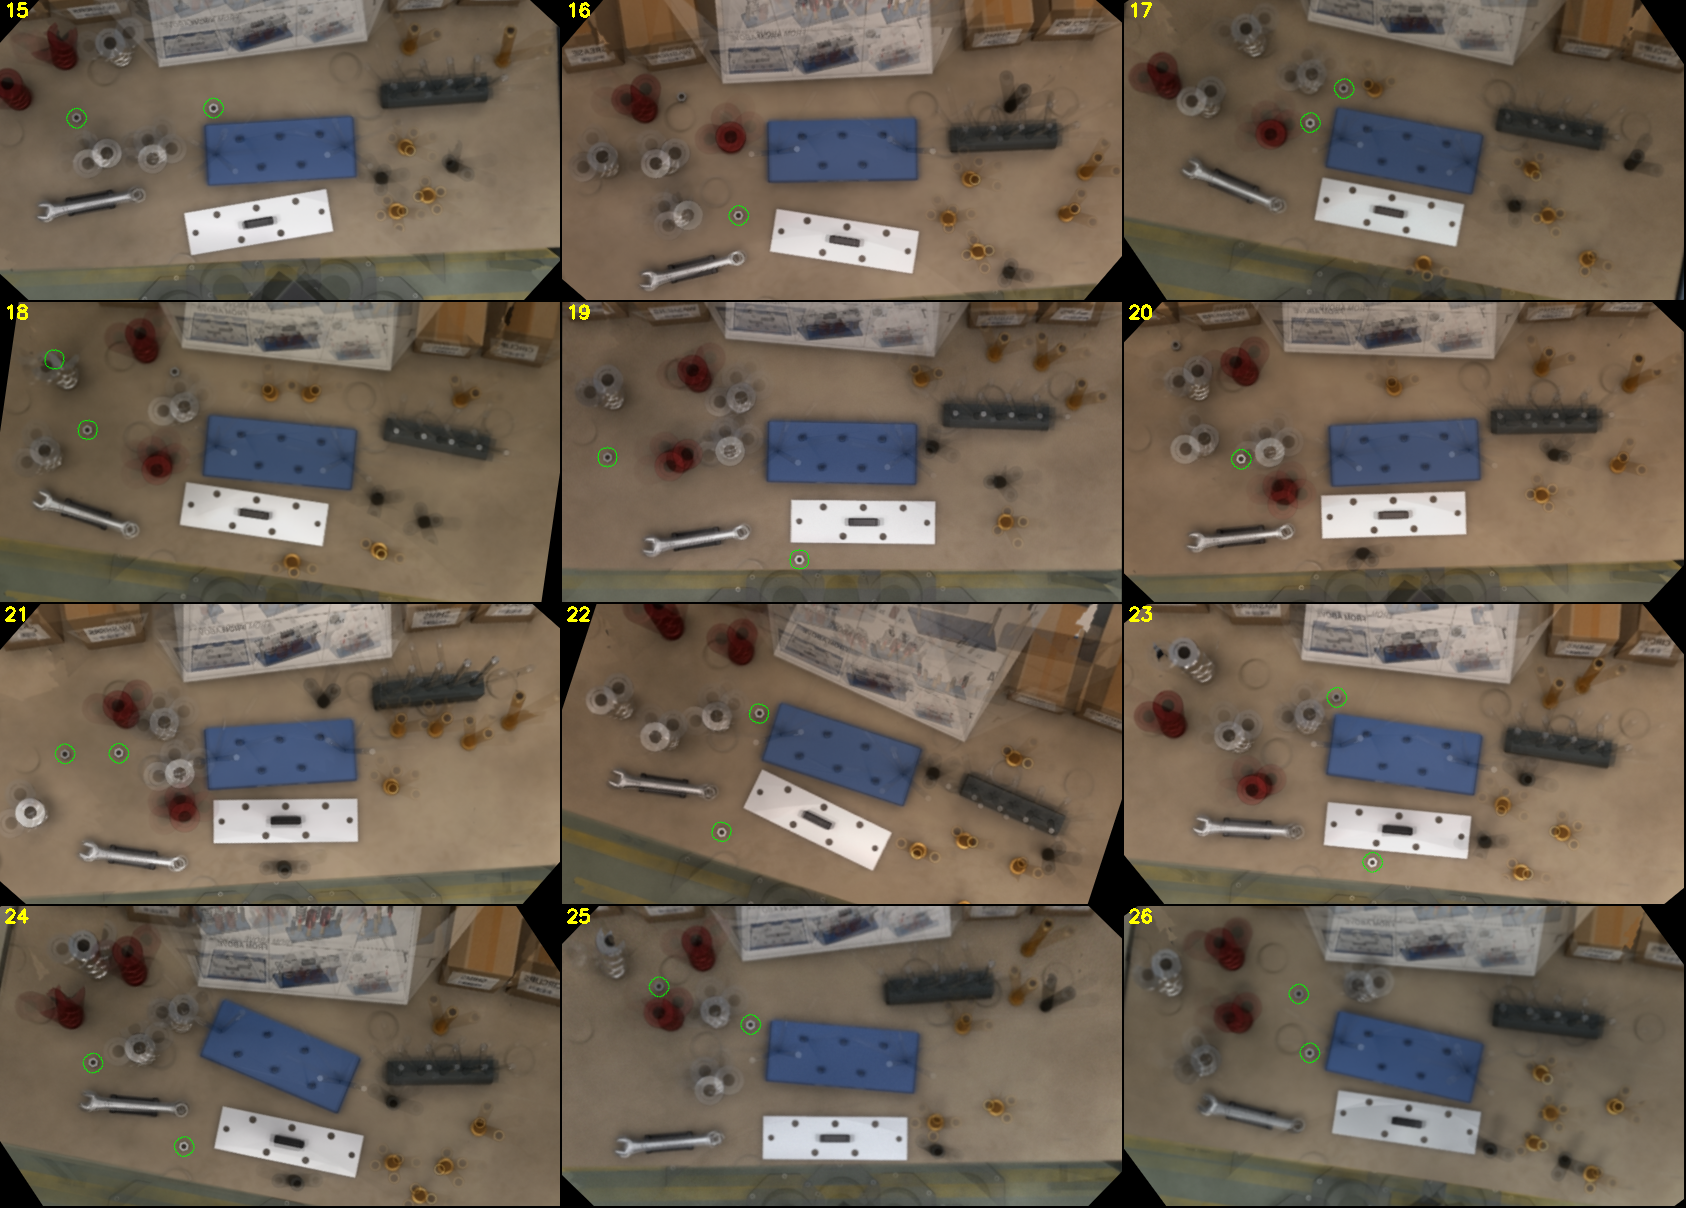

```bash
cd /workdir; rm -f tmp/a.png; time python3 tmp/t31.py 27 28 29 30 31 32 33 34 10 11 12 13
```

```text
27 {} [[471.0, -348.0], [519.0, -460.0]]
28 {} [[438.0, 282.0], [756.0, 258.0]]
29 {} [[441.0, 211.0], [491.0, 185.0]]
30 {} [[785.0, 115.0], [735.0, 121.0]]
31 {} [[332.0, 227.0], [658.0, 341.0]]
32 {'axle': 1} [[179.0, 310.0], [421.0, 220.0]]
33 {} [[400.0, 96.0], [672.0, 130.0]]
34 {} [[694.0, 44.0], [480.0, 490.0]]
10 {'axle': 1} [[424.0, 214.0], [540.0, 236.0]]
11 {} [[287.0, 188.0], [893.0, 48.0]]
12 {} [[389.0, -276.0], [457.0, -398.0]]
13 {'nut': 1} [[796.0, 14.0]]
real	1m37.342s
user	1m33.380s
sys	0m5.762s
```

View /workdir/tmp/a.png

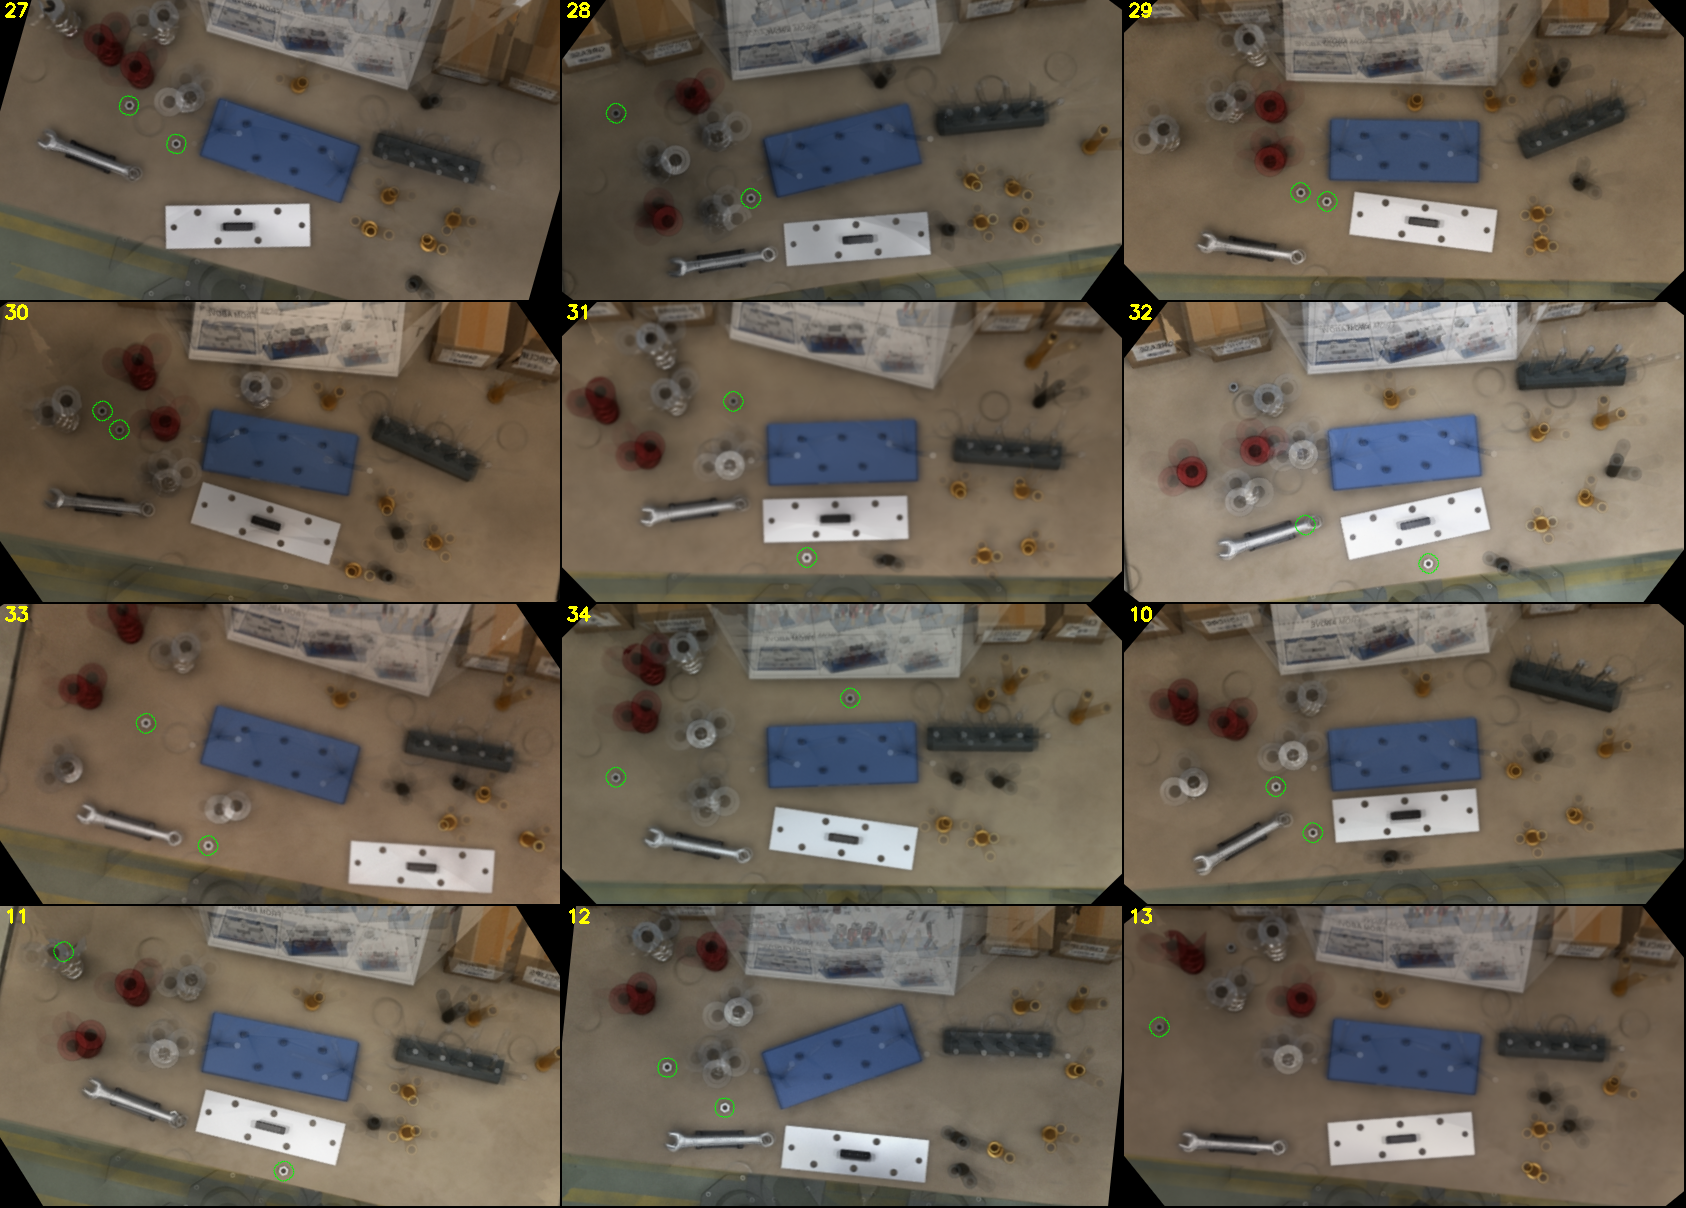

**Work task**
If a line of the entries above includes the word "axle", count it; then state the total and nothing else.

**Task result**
2